Sejumlah pakar kehutanan dan pertanian menegaskan perkebunan kelapa sawit bukan penyebab deforestasi atau berkurangnya hutan di tanah air. Sebaliknya, sawit merupakan penyelamat deforestasi.
Guru Besar Fakultas Pertanian IPB Prof Dr Supiandi Sabiham mengatakan, deforestasi mulai terjadi jauh sebelum tahun 1960-an dan puncaknya terjadi tahun 1980-an hingga 1990-an yaitu saat transmigrasi dan hak pengusahaan hutan (HPH) berkembang pesat.

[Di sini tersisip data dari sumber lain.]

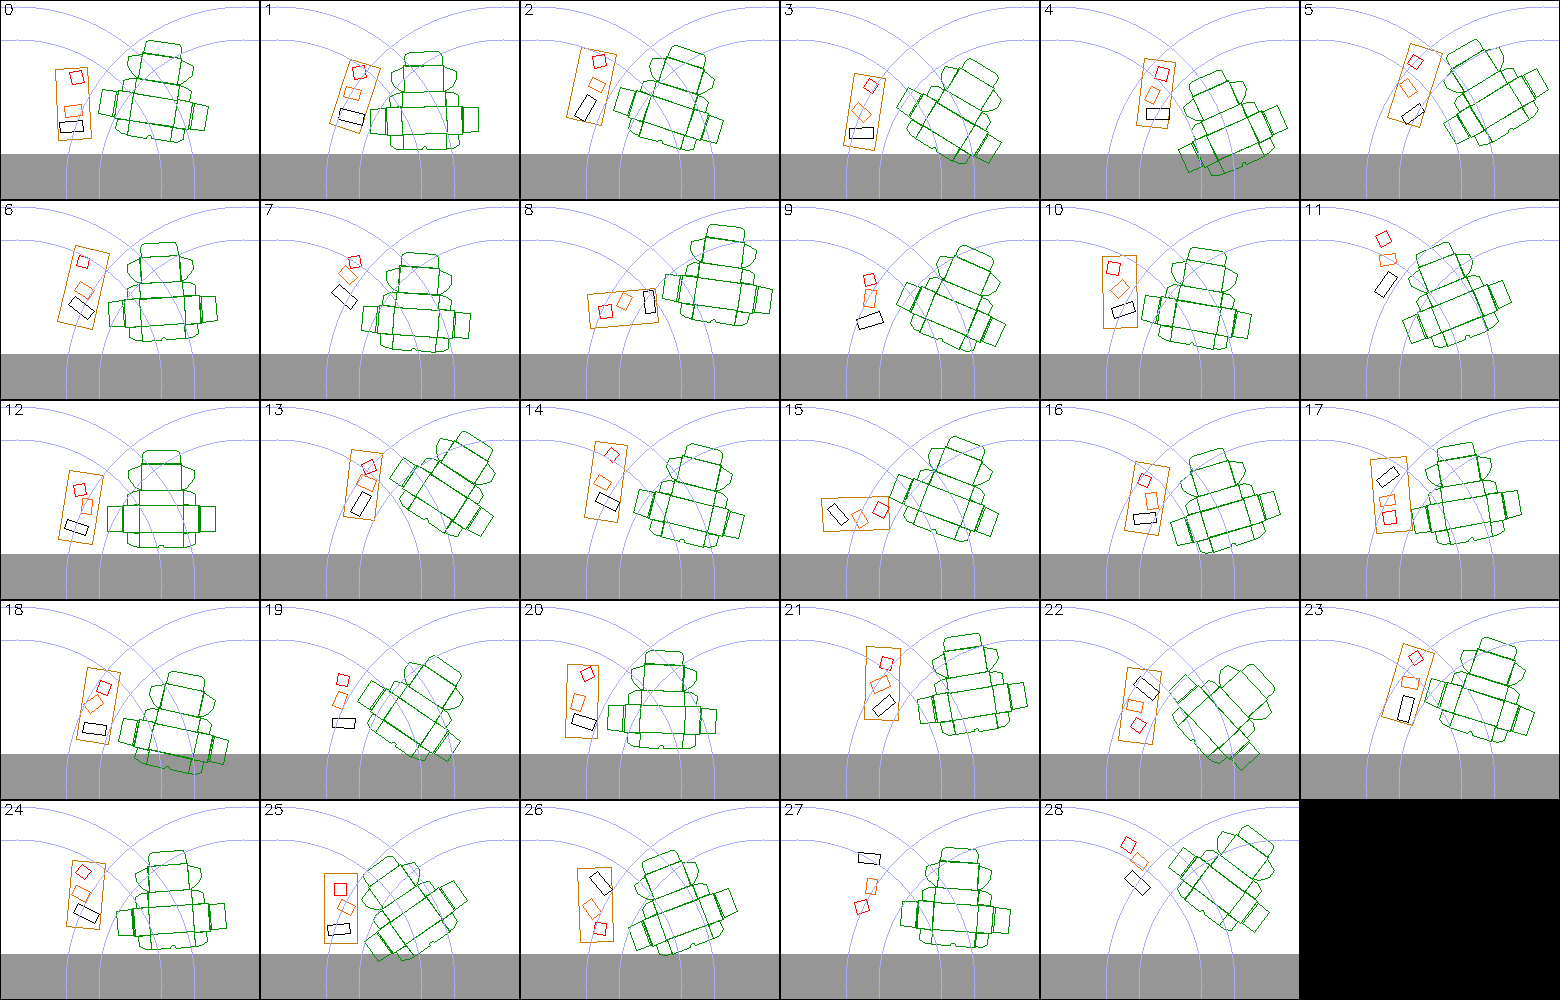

Sementara itu, sawit muncul jauh sesudah kerusakan hutan terjadi, yakni setelah tahun 2000-an. “Saya melihat fakta yang ada. Sawit bukan penyebab deforestasi, tapi justru sebagai penyelamat deforestasi. Kerusakan hutan sudah terjadi sejak zaman Belanda. Sawit muncul jauh sesudah kerusakan hutan terjadi,” ujarnya pada acara Roundtable Discussion yang digelar KORAN SINDO dan SINDOnews.com bertajuk “Benarkah Sawit Penyebab Deforestasi?” di Jakarta, kemarin.
Supiandi menjelaskan, perkebunan kelapa sawit yang menggunakan hutan primer hanya sekitar 1%, sementara sisanya merupakan hutan sekunder.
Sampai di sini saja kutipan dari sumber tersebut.